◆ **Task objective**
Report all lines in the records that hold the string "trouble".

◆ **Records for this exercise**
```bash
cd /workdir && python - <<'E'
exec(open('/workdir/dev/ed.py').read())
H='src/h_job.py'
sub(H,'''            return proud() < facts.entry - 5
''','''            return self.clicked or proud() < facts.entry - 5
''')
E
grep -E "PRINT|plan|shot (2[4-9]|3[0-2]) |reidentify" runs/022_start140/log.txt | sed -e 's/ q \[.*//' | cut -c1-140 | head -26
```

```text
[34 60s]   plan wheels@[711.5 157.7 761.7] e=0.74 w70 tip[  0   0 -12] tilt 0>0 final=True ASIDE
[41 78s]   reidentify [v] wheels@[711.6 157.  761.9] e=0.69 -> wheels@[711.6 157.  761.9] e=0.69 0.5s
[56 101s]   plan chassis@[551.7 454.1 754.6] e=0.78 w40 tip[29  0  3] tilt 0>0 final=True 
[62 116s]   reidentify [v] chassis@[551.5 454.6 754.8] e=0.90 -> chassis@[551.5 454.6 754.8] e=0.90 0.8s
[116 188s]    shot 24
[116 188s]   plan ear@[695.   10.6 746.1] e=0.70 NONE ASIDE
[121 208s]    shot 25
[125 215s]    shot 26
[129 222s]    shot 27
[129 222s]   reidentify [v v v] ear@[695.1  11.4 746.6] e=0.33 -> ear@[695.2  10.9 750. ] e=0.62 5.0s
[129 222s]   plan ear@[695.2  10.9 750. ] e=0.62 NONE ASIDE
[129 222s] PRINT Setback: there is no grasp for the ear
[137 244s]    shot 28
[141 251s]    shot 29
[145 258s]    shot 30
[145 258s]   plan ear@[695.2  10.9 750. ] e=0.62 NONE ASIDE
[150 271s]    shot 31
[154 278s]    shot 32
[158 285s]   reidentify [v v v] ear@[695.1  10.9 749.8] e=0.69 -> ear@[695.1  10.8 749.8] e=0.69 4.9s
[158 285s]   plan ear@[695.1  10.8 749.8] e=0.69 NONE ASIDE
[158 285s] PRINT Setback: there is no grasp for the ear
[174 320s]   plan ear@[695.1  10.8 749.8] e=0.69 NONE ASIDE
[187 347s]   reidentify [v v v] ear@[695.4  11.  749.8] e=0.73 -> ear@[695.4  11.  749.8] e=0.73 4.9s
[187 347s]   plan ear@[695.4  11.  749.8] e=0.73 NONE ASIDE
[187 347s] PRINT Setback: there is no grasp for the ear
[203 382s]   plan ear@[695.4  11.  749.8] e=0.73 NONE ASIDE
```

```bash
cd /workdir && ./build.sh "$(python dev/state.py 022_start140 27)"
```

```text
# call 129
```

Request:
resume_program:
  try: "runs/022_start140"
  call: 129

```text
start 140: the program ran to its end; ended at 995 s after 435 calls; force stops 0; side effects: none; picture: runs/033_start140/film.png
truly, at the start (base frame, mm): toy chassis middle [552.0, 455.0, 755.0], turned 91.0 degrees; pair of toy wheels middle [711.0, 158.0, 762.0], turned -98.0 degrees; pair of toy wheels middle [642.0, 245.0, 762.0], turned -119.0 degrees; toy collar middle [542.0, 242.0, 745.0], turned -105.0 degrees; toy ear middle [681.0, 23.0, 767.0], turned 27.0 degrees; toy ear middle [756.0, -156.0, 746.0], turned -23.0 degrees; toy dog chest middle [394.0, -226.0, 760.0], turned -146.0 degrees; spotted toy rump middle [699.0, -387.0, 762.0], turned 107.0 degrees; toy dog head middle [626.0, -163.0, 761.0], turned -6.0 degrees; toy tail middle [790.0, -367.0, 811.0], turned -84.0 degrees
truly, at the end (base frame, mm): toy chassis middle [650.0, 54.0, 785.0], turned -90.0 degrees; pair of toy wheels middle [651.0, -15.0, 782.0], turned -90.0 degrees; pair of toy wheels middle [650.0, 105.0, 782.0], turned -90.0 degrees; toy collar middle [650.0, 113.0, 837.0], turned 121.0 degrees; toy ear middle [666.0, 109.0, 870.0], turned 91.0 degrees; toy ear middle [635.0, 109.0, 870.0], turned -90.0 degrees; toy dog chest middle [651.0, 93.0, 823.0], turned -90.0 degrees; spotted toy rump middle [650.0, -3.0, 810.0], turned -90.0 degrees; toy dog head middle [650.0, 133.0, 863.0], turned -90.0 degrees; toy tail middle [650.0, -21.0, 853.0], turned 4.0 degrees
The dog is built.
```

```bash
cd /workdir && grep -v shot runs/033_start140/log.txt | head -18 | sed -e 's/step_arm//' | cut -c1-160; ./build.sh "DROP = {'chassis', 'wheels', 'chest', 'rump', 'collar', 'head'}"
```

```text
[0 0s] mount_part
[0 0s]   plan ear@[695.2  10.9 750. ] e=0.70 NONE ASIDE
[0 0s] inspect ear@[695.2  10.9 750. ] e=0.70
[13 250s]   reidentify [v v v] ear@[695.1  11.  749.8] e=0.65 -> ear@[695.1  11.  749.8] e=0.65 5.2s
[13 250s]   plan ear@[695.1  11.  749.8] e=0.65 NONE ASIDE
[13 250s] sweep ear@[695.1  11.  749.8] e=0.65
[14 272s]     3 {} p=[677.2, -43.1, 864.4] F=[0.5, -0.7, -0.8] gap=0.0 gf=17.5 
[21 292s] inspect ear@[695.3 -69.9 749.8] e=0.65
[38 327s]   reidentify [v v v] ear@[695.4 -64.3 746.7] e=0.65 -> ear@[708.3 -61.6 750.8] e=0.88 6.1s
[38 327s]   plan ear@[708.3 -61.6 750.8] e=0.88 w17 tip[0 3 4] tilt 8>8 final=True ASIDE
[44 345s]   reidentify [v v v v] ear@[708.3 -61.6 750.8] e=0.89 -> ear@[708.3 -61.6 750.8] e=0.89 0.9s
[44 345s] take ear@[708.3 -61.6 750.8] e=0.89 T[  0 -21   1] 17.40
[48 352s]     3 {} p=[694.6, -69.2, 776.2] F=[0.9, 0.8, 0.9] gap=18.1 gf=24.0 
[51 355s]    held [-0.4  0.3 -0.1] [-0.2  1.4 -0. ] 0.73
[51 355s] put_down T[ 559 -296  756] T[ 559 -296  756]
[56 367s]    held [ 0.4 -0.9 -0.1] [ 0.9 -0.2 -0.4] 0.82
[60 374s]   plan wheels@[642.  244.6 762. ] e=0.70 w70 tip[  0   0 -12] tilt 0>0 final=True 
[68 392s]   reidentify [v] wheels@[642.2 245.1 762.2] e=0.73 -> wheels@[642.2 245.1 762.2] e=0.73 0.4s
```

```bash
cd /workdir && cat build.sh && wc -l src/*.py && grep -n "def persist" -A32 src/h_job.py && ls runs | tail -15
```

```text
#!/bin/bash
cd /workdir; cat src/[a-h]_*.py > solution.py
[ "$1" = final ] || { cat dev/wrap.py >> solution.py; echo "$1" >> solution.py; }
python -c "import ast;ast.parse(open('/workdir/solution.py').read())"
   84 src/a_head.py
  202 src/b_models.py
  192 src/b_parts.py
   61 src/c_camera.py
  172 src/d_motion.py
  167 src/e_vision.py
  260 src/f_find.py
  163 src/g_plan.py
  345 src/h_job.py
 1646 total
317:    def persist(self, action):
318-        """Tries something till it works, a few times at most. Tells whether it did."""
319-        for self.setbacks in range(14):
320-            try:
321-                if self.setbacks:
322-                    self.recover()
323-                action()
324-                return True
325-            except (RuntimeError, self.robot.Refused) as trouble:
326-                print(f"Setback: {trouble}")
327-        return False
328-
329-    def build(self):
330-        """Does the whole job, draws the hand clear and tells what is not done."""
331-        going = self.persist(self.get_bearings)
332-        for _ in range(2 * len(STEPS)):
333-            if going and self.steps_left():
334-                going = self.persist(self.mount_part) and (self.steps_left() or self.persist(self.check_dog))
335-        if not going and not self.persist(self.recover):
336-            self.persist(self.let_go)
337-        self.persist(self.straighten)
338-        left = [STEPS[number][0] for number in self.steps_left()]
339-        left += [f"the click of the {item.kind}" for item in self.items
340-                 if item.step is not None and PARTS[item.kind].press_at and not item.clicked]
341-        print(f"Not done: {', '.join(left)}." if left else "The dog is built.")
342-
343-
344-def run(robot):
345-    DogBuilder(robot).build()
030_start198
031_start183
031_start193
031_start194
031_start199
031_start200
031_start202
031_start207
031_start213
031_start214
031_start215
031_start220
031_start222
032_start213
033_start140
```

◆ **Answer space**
325-            except (RuntimeError, self.robot.Refused) as trouble:
326-                print(f"Setback: {trouble}")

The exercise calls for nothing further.